Skeptisch reagierte die hiesige Bürgerinitiative Unsynn auf die voreilige Meldung, dass der Neubau vom Tisch sei. „Vor einer endgültigen Bewertung dieser Entwicklung müssen wir weiterhin aufmerksam sein und warten die offizielle Mitteilung über diese Entscheidung ab, wir sind leider zu oft schon vom Bundesministerium und der DB Netz AG ‚hinter die Fichte‘ geführt worden, um nicht von Wortbruch zu reden“, erklärt Sprecher Jörg Eggers. Die Entscheidung für den Generalausbau wertet er aber als gut für den Bahnverkehr, weil es dann endlich losgehen könne mit verbessertem Personennah- und -fernverkehr. Wie von Danwitz befürchtet aber auch er, dass bei der Bestandssanierung nötige Maßnahmen ausgespart blieben, „weil man einfach etwas anderes will, nämlich die Heidetrasse entlang der A7“.
Auch Dr. Peter Dörsam, Sprecher des Projektbeirats Alpha E, begrüßt die Generalsanierung der Bestandsstrecke. Die Bahn habe vor allem in den letzten Monaten fast mantrahaft eine Kampagne für die Neubaustrecke und in dem Zuge auch gegen die niedersächsische SPD und Klingbeil geführt. Doch in Berlin habe man inzwischen erkannt, „dass wir jetzt die einmalige Chance haben, im Bestand viel zu erreichen“. Natürlich unter Verzicht auf einen Neubau.

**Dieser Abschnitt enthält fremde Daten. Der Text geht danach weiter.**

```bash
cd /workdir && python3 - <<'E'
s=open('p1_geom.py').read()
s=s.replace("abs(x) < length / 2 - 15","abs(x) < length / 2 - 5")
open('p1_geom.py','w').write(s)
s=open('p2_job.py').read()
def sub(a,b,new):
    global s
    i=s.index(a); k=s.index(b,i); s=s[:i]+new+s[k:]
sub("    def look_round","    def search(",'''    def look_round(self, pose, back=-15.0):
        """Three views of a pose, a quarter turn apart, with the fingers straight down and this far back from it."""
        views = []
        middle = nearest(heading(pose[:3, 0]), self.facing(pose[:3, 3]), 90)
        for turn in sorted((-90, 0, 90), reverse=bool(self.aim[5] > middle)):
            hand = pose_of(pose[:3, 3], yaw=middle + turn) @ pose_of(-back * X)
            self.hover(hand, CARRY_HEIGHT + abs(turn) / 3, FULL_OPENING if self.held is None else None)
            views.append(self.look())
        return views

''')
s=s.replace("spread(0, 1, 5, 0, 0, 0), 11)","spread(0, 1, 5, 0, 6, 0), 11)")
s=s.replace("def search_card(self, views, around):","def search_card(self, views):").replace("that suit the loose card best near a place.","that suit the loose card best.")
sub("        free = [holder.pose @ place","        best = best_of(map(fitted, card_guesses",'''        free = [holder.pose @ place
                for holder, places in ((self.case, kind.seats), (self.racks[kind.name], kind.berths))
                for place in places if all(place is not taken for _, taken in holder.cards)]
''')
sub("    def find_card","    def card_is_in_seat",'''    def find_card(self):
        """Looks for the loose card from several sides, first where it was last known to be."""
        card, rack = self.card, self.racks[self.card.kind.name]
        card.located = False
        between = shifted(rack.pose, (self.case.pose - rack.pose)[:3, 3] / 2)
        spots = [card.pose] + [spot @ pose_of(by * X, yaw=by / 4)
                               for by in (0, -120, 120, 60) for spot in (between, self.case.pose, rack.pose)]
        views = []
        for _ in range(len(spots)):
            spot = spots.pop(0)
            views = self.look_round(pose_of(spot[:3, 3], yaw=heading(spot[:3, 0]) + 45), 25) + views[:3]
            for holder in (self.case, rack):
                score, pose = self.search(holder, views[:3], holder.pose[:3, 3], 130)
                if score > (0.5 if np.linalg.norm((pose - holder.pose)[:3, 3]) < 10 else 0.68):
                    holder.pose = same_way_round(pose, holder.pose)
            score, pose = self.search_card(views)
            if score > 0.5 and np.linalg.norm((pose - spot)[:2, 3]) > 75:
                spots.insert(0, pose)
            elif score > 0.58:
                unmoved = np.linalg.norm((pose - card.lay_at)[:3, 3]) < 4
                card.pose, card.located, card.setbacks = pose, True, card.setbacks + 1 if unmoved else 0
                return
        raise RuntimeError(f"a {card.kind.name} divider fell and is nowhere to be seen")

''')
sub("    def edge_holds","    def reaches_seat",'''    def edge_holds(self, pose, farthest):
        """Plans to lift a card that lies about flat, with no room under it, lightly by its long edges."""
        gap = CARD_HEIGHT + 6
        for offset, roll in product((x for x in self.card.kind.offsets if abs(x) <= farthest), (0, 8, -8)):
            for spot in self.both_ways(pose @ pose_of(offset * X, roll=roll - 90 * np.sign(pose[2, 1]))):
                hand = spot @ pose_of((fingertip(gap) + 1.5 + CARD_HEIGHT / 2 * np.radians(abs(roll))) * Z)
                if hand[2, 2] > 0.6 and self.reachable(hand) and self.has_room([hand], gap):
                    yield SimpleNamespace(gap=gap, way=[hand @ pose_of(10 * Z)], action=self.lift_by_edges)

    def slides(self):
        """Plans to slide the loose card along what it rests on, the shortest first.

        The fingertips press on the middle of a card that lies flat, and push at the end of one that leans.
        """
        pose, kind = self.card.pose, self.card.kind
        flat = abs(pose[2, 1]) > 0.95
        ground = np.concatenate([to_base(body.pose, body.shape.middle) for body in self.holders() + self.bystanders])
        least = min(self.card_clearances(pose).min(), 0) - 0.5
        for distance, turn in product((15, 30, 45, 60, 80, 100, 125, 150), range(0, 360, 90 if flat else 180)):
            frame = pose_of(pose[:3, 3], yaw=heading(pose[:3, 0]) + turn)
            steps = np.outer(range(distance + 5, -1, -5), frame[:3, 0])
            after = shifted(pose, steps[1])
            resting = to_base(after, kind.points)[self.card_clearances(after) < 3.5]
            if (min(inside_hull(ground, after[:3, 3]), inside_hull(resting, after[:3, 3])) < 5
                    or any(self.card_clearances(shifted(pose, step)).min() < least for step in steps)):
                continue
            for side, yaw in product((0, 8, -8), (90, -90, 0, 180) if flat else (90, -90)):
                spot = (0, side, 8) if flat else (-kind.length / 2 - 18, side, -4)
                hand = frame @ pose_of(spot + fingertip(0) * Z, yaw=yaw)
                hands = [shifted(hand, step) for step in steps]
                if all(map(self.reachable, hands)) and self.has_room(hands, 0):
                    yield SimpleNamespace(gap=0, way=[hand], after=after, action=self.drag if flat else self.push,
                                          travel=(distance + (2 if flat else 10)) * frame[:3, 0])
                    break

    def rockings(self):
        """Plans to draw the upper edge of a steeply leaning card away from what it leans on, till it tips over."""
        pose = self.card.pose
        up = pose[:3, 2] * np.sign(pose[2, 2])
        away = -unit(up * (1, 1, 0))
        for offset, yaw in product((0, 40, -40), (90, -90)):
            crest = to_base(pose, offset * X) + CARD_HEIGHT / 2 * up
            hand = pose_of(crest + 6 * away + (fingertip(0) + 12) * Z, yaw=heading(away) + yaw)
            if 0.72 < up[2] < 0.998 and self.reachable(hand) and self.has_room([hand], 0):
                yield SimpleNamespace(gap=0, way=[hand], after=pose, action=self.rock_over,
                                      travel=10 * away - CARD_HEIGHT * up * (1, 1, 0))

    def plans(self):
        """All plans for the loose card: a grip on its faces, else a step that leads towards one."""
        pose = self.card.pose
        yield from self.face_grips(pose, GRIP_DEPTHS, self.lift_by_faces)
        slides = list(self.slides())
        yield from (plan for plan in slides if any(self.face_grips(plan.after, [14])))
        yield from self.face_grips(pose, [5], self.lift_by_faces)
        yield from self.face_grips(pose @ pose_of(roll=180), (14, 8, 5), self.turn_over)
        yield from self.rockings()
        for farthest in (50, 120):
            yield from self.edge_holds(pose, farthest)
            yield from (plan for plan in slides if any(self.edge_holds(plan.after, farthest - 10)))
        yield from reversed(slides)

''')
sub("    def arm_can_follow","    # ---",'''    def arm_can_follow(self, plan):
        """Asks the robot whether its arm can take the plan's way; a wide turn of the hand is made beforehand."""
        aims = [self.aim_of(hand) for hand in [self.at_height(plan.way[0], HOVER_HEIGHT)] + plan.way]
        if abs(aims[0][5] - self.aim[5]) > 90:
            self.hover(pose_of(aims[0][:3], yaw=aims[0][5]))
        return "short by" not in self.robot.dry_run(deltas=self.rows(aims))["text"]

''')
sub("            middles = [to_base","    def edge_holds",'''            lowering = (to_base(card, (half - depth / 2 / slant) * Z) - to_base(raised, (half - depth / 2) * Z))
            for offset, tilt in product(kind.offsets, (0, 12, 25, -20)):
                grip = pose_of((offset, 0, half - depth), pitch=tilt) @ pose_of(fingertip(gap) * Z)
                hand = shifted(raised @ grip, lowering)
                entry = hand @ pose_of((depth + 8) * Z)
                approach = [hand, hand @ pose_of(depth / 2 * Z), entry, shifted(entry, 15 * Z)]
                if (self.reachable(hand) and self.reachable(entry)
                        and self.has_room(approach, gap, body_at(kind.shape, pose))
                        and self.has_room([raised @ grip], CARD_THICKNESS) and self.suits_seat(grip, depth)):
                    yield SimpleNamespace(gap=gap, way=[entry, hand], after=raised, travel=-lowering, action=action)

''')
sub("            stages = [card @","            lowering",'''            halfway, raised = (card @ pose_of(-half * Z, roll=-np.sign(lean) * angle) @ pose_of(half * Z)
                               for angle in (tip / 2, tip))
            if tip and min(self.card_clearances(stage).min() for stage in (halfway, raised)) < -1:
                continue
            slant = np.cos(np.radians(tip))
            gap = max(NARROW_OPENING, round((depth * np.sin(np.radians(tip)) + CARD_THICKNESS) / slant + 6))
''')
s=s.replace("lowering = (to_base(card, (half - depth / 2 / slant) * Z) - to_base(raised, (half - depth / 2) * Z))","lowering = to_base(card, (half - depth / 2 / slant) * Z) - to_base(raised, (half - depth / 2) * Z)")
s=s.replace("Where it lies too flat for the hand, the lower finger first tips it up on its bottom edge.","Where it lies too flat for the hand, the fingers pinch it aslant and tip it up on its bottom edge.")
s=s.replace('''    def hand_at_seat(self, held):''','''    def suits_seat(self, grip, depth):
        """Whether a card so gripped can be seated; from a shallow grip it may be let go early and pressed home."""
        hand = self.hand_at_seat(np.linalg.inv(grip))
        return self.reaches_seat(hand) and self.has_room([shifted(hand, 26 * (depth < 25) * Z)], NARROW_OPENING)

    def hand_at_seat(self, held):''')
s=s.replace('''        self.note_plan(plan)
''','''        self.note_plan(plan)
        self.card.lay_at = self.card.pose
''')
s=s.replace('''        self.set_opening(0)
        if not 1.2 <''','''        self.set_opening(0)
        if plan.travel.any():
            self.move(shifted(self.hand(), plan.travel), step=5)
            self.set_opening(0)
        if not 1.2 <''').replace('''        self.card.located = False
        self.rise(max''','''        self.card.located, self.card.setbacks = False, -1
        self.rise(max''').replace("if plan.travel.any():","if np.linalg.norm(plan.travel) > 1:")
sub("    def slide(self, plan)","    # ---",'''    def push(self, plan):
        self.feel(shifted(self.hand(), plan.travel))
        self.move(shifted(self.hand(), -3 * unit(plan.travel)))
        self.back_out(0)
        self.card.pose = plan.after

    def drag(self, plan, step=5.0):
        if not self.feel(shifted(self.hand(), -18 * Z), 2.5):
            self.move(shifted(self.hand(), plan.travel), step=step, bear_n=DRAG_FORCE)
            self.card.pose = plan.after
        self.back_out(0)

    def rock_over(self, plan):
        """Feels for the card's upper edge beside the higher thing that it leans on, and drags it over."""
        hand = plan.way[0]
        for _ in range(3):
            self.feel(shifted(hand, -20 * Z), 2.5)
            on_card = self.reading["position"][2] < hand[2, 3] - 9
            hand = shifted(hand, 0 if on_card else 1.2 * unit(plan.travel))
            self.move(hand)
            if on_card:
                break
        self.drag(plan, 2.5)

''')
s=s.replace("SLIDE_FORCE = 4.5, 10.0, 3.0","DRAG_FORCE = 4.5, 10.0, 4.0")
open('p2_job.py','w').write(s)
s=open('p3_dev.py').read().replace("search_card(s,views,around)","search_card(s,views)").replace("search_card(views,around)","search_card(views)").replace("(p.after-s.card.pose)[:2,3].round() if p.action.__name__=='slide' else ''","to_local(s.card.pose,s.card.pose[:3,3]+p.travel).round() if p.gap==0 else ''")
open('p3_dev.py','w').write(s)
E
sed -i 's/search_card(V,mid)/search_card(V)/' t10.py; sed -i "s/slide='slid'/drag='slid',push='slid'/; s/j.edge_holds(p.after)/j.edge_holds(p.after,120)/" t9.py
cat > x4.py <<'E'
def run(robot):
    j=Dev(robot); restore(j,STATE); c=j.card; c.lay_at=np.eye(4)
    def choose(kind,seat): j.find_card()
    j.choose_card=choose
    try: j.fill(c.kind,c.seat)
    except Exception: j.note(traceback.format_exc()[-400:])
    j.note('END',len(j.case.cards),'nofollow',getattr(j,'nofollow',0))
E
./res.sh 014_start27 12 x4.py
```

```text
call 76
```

Ganz anders bewertete Pro Bahn das vermeintliche Aus für die Neubautrasse. Von einem „schwarzen Tag für die Eisenbahn in Niedersachsen, der Auswirkungen auf das gesamte Bundesgebiet haben wird“, sprach Landesvorsitzender Malte Diehl in einer ersten Bewertung gegenüber der Böhme-Zeitung. Als im Verlauf des mittwochs deutlich wurde, dass die Lage doch nicht so eindeutig ist, keimte wieder Hoffnung auf beim Fahrgastverband. „Die Sachlage ist dieselbe wie im Sommer“, hieß es nun.